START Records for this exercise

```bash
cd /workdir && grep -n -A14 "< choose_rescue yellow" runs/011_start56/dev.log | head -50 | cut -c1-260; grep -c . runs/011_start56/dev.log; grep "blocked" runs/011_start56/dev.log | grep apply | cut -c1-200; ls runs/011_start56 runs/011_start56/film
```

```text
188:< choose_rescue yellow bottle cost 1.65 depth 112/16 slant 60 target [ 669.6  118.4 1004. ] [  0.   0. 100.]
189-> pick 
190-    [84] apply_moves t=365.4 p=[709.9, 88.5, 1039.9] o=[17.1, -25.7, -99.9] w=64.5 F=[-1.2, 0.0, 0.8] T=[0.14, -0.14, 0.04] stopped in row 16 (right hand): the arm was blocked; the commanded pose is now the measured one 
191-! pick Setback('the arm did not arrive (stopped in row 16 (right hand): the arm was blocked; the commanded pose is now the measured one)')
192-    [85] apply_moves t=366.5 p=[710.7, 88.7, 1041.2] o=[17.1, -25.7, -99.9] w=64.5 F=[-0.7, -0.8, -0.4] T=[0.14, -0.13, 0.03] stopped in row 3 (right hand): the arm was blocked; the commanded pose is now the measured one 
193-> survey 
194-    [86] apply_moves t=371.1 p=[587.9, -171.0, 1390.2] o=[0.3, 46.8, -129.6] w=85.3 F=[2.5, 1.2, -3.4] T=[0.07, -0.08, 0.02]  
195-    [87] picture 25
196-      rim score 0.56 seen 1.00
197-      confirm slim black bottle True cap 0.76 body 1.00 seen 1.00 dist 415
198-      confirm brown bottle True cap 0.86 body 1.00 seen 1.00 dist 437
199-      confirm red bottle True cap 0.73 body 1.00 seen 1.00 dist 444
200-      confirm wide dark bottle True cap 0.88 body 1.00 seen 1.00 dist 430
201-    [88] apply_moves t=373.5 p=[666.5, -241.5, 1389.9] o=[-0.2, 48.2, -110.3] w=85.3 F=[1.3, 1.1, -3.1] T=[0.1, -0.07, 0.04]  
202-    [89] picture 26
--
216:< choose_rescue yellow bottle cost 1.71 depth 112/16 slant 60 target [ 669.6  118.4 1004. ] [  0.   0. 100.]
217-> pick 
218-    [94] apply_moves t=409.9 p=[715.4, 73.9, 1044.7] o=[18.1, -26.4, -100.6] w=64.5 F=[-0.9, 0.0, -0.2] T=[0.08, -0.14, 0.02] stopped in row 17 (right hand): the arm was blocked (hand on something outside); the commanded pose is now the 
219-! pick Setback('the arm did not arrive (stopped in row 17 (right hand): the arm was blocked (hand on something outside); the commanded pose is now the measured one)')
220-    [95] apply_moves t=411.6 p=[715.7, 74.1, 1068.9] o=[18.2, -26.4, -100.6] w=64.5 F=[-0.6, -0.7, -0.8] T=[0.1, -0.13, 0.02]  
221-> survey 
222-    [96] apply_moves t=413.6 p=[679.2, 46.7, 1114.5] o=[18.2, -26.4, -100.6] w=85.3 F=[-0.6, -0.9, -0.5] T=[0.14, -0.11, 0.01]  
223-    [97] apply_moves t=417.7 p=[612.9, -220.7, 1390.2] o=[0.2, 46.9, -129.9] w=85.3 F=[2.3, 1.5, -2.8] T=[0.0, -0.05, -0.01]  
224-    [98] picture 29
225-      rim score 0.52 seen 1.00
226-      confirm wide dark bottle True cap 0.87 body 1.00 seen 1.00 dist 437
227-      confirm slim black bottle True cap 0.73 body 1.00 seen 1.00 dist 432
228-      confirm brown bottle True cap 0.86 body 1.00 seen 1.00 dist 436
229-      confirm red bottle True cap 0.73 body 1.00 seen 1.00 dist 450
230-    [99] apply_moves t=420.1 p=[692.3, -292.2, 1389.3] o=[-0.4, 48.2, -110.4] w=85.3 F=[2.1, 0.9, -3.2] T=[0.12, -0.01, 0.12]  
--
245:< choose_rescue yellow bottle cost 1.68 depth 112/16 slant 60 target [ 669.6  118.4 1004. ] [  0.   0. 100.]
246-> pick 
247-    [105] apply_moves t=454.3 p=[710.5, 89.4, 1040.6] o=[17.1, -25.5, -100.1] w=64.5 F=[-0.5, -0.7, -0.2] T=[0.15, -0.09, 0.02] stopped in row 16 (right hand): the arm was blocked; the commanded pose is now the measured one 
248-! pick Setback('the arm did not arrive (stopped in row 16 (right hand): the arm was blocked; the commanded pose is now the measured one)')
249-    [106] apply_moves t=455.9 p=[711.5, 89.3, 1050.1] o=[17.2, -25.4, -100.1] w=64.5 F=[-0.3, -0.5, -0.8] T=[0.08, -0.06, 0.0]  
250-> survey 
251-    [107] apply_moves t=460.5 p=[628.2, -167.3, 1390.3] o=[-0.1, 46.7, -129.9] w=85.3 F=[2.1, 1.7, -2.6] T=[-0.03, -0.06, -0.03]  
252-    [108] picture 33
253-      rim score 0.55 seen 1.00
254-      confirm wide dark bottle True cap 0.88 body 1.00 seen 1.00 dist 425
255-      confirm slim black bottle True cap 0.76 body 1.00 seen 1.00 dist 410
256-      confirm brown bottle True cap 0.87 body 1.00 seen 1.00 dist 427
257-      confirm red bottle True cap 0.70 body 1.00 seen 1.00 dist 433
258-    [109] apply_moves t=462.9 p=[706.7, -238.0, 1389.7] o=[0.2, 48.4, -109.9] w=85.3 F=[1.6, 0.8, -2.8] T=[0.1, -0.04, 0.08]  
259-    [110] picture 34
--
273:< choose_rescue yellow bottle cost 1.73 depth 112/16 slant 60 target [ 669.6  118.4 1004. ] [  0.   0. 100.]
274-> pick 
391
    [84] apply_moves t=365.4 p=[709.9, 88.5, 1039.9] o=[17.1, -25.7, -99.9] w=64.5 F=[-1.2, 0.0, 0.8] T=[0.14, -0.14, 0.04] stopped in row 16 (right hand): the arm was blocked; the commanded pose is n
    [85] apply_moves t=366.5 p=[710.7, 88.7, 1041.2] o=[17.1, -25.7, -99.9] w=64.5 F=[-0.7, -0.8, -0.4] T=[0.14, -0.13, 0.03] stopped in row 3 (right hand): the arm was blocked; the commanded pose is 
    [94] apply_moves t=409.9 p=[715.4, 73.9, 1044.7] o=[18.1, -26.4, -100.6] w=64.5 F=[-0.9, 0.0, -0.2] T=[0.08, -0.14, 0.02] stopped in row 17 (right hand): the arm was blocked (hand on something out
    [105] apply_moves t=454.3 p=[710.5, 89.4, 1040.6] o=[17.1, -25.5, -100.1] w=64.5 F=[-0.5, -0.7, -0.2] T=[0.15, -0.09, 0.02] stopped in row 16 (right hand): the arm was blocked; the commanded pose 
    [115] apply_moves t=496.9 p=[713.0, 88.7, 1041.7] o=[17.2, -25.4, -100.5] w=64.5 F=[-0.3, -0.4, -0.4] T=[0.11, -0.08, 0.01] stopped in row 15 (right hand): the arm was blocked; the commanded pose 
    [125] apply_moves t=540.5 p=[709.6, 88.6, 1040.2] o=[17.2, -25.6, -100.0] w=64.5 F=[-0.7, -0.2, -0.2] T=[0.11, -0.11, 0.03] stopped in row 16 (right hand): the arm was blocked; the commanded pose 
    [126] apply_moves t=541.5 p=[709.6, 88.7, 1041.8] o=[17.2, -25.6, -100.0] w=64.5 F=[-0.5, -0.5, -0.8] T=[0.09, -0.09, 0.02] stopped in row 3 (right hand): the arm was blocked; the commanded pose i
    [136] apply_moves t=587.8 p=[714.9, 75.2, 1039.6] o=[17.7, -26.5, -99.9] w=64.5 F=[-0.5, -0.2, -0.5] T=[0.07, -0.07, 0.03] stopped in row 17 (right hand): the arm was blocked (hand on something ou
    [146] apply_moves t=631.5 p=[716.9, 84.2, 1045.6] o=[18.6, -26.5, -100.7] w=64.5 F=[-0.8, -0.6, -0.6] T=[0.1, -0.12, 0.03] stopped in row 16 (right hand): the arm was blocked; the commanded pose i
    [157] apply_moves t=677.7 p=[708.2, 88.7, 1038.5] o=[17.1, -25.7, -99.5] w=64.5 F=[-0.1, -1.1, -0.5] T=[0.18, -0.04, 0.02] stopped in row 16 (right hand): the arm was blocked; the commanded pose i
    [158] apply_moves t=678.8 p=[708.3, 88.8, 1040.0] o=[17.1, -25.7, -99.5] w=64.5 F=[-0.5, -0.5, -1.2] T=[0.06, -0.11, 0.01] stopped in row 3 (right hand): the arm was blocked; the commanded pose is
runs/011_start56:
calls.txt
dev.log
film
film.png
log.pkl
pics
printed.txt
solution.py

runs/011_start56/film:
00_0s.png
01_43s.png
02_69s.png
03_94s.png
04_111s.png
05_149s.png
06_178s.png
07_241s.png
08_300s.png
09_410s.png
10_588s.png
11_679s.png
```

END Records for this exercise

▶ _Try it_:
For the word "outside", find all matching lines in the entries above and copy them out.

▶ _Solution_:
218-    [94] apply_moves t=409.9 p=[715.4, 73.9, 1044.7] o=[18.1, -26.4, -100.6] w=64.5 F=[-0.9, 0.0, -0.2] T=[0.08, -0.14, 0.02] stopped in row 17 (right hand): the arm was blocked (hand on something outside); the commanded pose is now the 
219-! pick Setback('the arm did not arrive (stopped in row 17 (right hand): the arm was blocked (hand on something outside); the commanded pose is now the measured one)')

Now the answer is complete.